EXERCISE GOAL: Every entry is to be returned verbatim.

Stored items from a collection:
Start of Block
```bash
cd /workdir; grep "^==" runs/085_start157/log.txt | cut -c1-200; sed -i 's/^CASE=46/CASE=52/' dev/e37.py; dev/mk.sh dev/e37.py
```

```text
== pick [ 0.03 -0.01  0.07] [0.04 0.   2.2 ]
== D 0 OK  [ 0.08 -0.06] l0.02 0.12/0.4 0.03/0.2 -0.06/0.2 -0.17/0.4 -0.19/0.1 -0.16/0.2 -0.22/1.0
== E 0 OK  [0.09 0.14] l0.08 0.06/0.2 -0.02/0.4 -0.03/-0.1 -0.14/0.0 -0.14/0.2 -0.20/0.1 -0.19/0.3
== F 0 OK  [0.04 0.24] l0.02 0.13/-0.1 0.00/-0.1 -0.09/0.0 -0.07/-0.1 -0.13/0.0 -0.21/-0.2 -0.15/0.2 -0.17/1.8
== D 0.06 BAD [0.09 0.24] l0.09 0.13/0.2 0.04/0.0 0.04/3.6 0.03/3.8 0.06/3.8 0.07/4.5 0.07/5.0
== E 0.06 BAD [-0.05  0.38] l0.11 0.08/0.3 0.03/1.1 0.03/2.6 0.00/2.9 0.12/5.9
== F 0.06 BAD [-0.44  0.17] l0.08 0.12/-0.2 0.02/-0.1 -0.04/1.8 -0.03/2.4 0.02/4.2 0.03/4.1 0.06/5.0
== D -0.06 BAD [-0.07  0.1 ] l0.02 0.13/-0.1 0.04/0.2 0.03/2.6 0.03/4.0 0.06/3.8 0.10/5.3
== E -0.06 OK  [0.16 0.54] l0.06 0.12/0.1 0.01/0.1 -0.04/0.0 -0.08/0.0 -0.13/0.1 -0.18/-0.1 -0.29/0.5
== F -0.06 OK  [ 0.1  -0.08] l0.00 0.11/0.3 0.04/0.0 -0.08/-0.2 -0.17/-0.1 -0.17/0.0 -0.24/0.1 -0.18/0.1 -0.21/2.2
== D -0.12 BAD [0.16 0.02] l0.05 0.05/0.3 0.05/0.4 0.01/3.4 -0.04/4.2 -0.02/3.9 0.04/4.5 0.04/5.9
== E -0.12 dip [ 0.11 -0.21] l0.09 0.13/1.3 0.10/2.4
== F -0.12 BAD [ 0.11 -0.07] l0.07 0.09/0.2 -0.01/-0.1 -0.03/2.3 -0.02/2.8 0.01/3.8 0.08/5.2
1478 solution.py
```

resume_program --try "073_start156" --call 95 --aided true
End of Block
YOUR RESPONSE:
```bash
cd /workdir; grep "^==" runs/085_start157/log.txt | cut -c1-200; sed -i 's/^CASE=46/CASE=52/' dev/e37.py; dev/mk.sh dev/e37.py
```

```text
== pick [ 0.03 -0.01  0.07] [0.04 0.   2.2 ]
== D 0 OK  [ 0.08 -0.06] l0.02 0.12/0.4 0.03/0.2 -0.06/0.2 -0.17/0.4 -0.19/0.1 -0.16/0.2 -0.22/1.0
== E 0 OK  [0.09 0.14] l0.08 0.06/0.2 -0.02/0.4 -0.03/-0.1 -0.14/0.0 -0.14/0.2 -0.20/0.1 -0.19/0.3
== F 0 OK  [0.04 0.24] l0.02 0.13/-0.1 0.00/-0.1 -0.09/0.0 -0.07/-0.1 -0.13/0.0 -0.21/-0.2 -0.15/0.2 -0.17/1.8
== D 0.06 BAD [0.09 0.24] l0.09 0.13/0.2 0.04/0.0 0.04/3.6 0.03/3.8 0.06/3.8 0.07/4.5 0.07/5.0
== E 0.06 BAD [-0.05  0.38] l0.11 0.08/0.3 0.03/1.1 0.03/2.6 0.00/2.9 0.12/5.9
== F 0.06 BAD [-0.44  0.17] l0.08 0.12/-0.2 0.02/-0.1 -0.04/1.8 -0.03/2.4 0.02/4.2 0.03/4.1 0.06/5.0
== D -0.06 BAD [-0.07  0.1 ] l0.02 0.13/-0.1 0.04/0.2 0.03/2.6 0.03/4.0 0.06/3.8 0.10/5.3
== E -0.06 OK  [0.16 0.54] l0.06 0.12/0.1 0.01/0.1 -0.04/0.0 -0.08/0.0 -0.13/0.1 -0.18/-0.1 -0.29/0.5
== F -0.06 OK  [ 0.1  -0.08] l0.00 0.11/0.3 0.04/0.0 -0.08/-0.2 -0.17/-0.1 -0.17/0.0 -0.24/0.1 -0.18/0.1 -0.21/2.2
== D -0.12 BAD [0.16 0.02] l0.05 0.05/0.3 0.05/0.4 0.01/3.4 -0.04/4.2 -0.02/3.9 0.04/4.5 0.04/5.9
== E -0.12 dip [ 0.11 -0.21] l0.09 0.13/1.3 0.10/2.4
== F -0.12 BAD [ 0.11 -0.07] l0.07 0.09/0.2 -0.01/-0.1 -0.03/2.3 -0.02/2.8 0.01/3.8 0.08/5.2
1478 solution.py
```

resume_program --try "073_start156" --call 95 --aided true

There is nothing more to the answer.